Elle s’endormit à force de pleurer, cette nuit-là, pour la première fois, sinon la dernière. Elle ne trouva pas de paix même dans ses rêves. Elle rêva d’Arys du Rouvre en train de la caresser, de lui sourire, de lui dire qu’il l’adorait… mais les carreaux étaient cependant déjà fichés dans son corps, et ses plaies suintaient, teignant peu à peu d’écarlate, inexorablement, ses blancs. Une part d’elle-même avait conscience qu’il ne s’agissait que d’un cauchemar, alors même qu’elle en était la proie. Le matin venu, tout cela s’évanouira, se disait-elle, mais lorsque survint le matin, elle se trouvait toujours dans sa cellule, ser Arys était toujours bel et bien mort, et Myrcella… Jamais je n’ai voulu cela, jamais. Je ne voulais aucun mal à la petite. Tout ce que je voulais, c’était qu’elle soit reine. Si nous n’avions pas été trahis…

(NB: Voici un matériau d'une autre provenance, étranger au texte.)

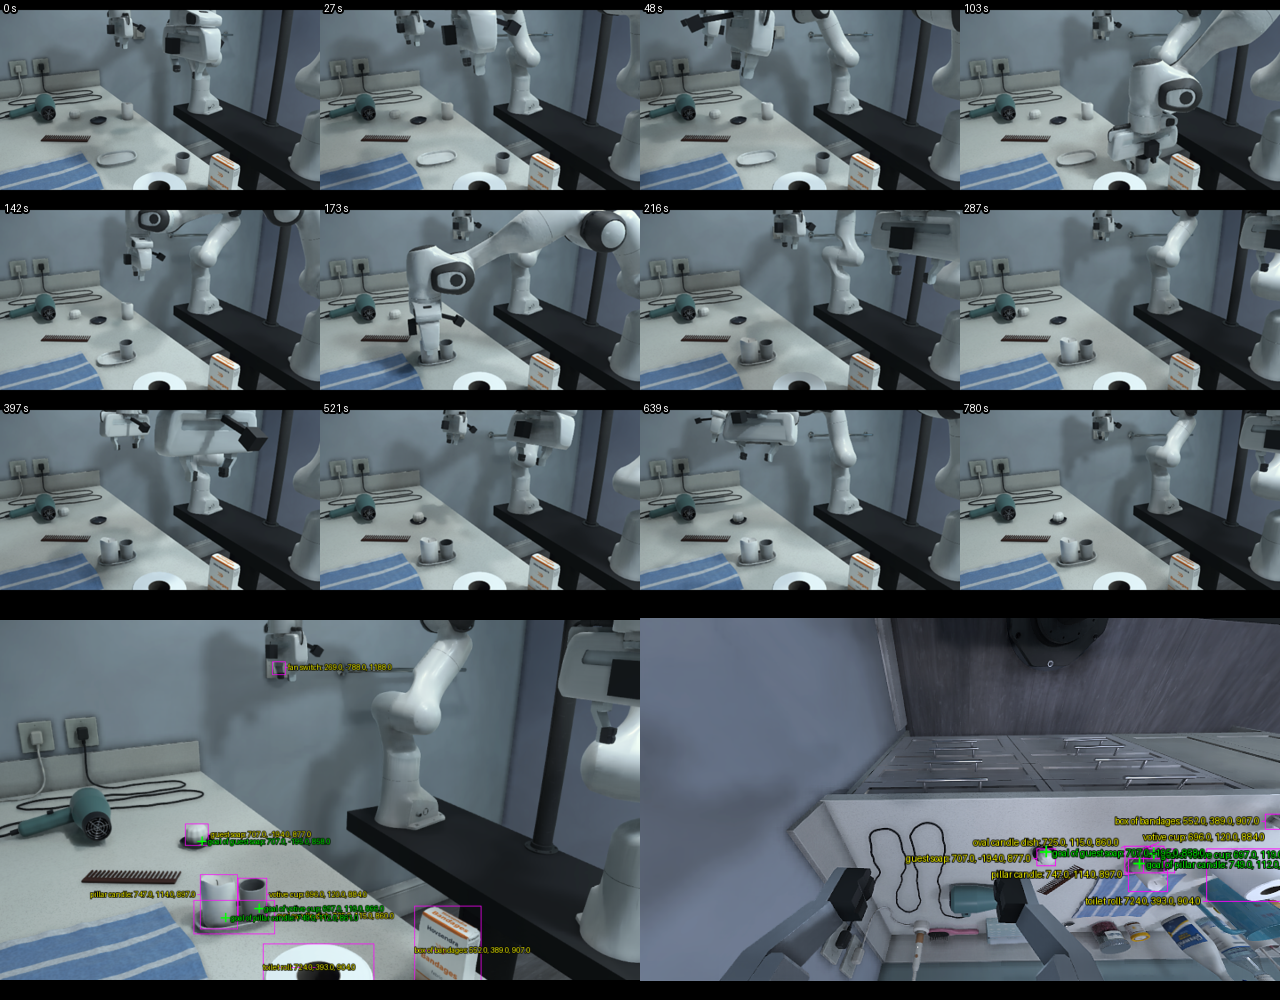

« Quelqu’un a bavardé », avait dit Hotah. Ce souvenir la rendait encore furieuse. Elle s’y cramponnait pour entretenir la flamme dans son cœur. La fureur valait mieux que les larmes, mieux que le chagrin, mieux que les remords. Quelqu’un avait bavardé, quelqu’un en qui elle avait eu confiance. Arys du Rouvre était mort à cause de cela, victime des chuchotements du traître autant que de la hallebarde du capitaine. Le sang qui ruisselait sur la figure de Myrcella, ç’avait été, cela aussi, l’ouvrage du traître. Quelqu’un avait bavardé, quelqu’un qu’Arianne avait aimé. Et c’était, de toutes les blessures, la plus cruelle.